= Cornell NanoScale Science and Technology Facility =

The Cornell NanoScale Science and Technology Facility (CNF) is a scientific user facility and cleanroom which is located at Cornell University in Ithaca, New York. The CNF is one of the sixteen members of the National Nanotechnology Coordinated Infrastructure (NNCI).

The CNF was started as part of a National Science Foundation initiative in 1977, and has subsequently been partially supported by several other NSF programs. It currently receives about $20 million each year in federal funding. In 2004 the CNF moved into its current facility, Duffield Hall, supported by $100 million in support from Cornell. It now includes 15,000 square feet of Level 1000 cleanroom as well as several times more non-cleanroom laboratory space. In 2009 the NNIN received $10 million as part of the American Recovery and Reinvestment Act.

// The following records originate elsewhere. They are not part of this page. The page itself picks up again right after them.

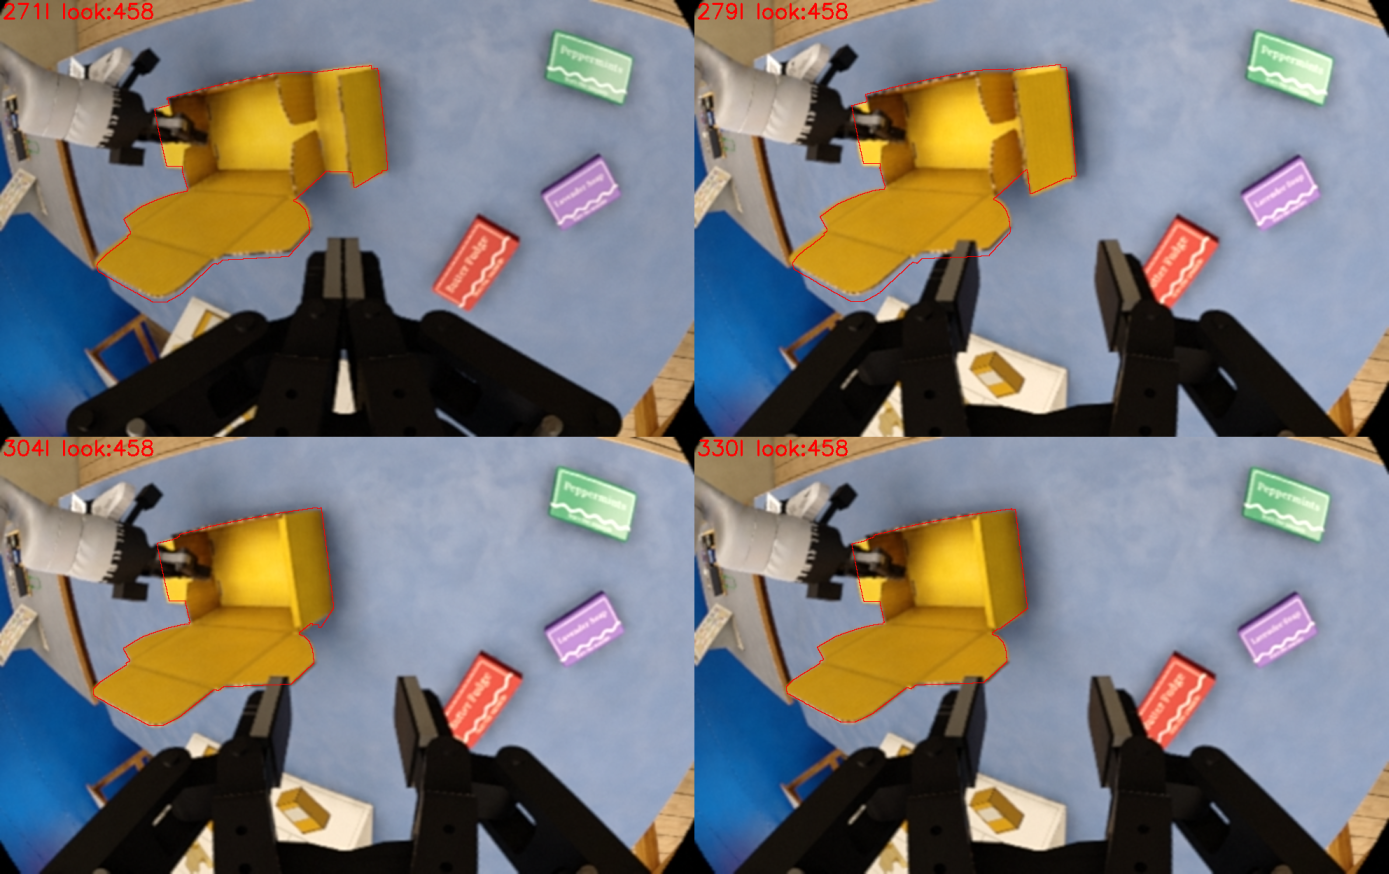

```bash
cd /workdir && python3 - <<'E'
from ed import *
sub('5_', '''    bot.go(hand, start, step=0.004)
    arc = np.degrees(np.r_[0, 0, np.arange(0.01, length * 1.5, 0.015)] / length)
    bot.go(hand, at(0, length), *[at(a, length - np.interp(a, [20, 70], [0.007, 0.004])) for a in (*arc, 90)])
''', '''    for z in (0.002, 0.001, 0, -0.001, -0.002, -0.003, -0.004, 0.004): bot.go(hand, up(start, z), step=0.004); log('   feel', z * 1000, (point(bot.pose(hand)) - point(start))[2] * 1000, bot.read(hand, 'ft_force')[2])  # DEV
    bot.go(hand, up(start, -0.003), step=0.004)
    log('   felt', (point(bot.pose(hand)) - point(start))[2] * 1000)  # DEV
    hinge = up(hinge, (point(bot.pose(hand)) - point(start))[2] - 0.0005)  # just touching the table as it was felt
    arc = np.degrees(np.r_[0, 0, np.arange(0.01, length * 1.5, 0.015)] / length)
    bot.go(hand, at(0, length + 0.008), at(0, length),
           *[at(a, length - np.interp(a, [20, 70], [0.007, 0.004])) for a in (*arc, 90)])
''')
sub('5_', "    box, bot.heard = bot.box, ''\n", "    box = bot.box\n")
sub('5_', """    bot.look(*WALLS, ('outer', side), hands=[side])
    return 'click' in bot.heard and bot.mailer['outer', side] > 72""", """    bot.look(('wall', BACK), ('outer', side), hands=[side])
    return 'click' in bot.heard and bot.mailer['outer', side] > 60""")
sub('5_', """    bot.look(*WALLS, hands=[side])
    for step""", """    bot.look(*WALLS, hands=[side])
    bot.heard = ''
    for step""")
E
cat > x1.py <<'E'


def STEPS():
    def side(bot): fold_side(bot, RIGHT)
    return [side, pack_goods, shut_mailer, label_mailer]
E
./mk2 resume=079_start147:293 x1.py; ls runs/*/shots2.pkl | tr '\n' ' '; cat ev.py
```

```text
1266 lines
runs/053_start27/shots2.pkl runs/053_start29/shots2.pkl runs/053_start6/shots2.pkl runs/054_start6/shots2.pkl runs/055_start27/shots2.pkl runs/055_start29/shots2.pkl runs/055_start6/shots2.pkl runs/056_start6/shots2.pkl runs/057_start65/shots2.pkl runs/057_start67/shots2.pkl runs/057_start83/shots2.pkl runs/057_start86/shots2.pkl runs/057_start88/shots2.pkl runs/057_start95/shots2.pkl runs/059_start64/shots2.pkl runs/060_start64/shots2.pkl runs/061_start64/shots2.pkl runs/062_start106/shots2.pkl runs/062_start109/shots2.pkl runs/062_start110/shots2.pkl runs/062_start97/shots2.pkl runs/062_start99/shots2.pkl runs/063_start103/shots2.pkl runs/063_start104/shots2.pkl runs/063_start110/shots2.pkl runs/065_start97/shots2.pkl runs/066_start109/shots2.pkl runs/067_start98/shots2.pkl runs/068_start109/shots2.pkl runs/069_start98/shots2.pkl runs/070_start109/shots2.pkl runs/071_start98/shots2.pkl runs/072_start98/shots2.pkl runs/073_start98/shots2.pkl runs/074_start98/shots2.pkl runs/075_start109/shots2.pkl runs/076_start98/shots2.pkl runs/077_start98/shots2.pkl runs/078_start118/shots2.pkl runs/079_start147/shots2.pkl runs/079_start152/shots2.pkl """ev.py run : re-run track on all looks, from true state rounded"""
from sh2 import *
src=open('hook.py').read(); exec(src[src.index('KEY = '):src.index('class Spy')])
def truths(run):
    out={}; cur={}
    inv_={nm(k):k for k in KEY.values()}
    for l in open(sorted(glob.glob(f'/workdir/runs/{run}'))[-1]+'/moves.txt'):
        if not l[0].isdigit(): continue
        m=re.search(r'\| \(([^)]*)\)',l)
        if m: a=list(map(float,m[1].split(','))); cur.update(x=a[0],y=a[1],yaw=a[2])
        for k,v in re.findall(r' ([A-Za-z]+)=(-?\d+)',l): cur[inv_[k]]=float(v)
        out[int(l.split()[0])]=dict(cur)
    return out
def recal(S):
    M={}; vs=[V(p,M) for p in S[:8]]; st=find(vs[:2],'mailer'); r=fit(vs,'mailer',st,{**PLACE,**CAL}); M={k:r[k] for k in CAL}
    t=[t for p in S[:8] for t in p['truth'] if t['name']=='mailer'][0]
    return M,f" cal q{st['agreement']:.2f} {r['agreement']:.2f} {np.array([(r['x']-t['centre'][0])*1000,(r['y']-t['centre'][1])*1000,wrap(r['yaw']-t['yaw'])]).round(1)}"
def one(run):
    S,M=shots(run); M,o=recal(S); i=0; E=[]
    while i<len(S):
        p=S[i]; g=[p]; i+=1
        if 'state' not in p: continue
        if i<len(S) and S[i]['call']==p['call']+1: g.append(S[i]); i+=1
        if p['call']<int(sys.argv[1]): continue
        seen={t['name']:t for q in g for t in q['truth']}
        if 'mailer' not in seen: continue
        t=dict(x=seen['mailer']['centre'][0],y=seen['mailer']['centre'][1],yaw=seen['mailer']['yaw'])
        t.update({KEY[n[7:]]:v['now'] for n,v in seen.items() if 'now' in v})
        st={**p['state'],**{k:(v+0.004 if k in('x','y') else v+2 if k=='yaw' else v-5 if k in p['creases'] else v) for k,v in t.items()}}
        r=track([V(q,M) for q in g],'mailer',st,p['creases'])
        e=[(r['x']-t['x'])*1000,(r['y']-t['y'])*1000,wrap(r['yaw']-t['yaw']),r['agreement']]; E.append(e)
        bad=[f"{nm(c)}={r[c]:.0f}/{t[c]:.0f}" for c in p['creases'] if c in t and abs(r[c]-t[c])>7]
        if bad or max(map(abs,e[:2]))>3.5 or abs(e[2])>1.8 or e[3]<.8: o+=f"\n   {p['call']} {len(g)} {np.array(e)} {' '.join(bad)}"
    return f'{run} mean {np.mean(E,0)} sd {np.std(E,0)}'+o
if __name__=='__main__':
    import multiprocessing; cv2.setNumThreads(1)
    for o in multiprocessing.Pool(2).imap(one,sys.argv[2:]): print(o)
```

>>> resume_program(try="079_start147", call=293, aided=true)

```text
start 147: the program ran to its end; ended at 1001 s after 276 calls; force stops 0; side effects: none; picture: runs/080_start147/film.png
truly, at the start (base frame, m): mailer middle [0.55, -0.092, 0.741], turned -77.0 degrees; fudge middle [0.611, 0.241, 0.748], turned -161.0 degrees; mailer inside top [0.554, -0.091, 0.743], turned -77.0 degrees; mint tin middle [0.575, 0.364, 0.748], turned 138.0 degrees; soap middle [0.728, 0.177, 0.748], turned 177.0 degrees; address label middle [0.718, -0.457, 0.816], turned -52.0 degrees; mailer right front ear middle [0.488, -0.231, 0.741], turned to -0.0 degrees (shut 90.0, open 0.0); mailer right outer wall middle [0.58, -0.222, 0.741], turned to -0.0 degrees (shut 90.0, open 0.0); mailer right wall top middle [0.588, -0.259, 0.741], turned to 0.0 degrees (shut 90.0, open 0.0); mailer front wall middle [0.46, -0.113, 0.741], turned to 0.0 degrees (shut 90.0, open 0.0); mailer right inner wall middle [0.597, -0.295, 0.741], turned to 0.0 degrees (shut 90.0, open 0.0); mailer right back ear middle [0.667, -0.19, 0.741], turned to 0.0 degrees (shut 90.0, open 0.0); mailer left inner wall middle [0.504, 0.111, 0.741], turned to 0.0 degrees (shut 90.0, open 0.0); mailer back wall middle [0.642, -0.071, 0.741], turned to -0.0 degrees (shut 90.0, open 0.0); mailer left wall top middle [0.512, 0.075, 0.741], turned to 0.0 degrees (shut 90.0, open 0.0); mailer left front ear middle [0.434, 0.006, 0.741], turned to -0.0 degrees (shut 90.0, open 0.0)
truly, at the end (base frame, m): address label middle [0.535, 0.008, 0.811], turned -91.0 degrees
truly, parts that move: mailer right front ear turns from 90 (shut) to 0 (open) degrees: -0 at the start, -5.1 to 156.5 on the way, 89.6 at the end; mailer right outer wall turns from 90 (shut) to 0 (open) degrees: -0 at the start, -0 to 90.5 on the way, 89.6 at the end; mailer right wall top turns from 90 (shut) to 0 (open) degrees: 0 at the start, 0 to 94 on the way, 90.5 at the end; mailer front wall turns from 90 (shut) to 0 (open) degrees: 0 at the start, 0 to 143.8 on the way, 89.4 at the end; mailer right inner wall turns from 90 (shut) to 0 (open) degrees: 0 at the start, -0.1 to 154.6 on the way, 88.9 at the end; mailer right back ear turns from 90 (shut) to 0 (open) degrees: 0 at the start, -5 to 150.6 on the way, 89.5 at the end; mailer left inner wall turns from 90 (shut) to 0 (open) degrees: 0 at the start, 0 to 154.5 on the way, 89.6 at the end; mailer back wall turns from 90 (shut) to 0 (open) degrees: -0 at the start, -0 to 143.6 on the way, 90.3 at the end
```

The CNF is a general user facility, and while many users are from Cornell or other nearby universities, it also draws users from a wide range of universities and companies around the world. Roughly 700 scientists use the facility every year, half of whom are associated with Cornell.

The CNF is used for research in a wide range of fields such as MEMS, microfluidics, nanomagnetics and bioelectronics. It includes fabrication tools for processes including electron-beam lithography, photolithography, chemical vapor deposition, electron-beam deposition and reactive ion etching. It also contains characterization equipment including scanning electron microscopes, ellipsometers and probe stations for electrical measurement.